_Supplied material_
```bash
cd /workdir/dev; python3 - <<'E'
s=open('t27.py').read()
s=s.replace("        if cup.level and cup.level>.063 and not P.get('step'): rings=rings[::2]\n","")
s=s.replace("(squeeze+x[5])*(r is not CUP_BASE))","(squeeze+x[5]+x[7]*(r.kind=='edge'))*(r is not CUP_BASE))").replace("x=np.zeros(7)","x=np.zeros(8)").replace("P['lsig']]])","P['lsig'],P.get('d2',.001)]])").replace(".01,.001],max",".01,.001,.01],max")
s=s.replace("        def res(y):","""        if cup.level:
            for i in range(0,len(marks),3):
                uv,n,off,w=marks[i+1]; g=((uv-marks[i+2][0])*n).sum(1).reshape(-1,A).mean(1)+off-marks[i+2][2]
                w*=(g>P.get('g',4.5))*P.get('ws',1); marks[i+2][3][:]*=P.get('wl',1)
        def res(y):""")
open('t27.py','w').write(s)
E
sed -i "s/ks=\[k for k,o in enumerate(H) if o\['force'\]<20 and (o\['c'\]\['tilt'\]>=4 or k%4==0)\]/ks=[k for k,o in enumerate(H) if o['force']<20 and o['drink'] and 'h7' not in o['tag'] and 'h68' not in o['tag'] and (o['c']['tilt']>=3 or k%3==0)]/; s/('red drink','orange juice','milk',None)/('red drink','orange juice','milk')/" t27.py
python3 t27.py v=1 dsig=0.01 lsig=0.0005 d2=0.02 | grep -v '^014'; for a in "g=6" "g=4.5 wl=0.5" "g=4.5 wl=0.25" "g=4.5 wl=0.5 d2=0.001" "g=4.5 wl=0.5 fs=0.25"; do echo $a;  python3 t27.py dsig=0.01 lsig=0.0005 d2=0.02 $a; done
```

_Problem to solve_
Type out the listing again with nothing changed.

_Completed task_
```bash
cd /workdir/dev; python3 - <<'E'
s=open('t27.py').read()
s=s.replace("        if cup.level and cup.level>.063 and not P.get('step'): rings=rings[::2]\n","")
s=s.replace("(squeeze+x[5])*(r is not CUP_BASE))","(squeeze+x[5]+x[7]*(r.kind=='edge'))*(r is not CUP_BASE))").replace("x=np.zeros(7)","x=np.zeros(8)").replace("P['lsig']]])","P['lsig'],P.get('d2',.001)]])").replace(".01,.001],max",".01,.001,.01],max")
s=s.replace("        def res(y):","""        if cup.level:
            for i in range(0,len(marks),3):
                uv,n,off,w=marks[i+1]; g=((uv-marks[i+2][0])*n).sum(1).reshape(-1,A).mean(1)+off-marks[i+2][2]
                w*=(g>P.get('g',4.5))*P.get('ws',1); marks[i+2][3][:]*=P.get('wl',1)
        def res(y):""")
open('t27.py','w').write(s)
E
sed -i "s/ks=\[k for k,o in enumerate(H) if o\['force'\]<20 and (o\['c'\]\['tilt'\]>=4 or k%4==0)\]/ks=[k for k,o in enumerate(H) if o['force']<20 and o['drink'] and 'h7' not in o['tag'] and 'h68' not in o['tag'] and (o['c']['tilt']>=3 or k%3==0)]/; s/('red drink','orange juice','milk',None)/('red drink','orange juice','milk')/" t27.py
python3 t27.py v=1 dsig=0.01 lsig=0.0005 d2=0.02 | grep -v '^014'; for a in "g=6" "g=4.5 wl=0.5" "g=4.5 wl=0.25" "g=4.5 wl=0.5 d2=0.001" "g=4.5 wl=0.5 fs=0.25"; do echo $a;  python3 t27.py dsig=0.01 lsig=0.0005 d2=0.02 $a; done
```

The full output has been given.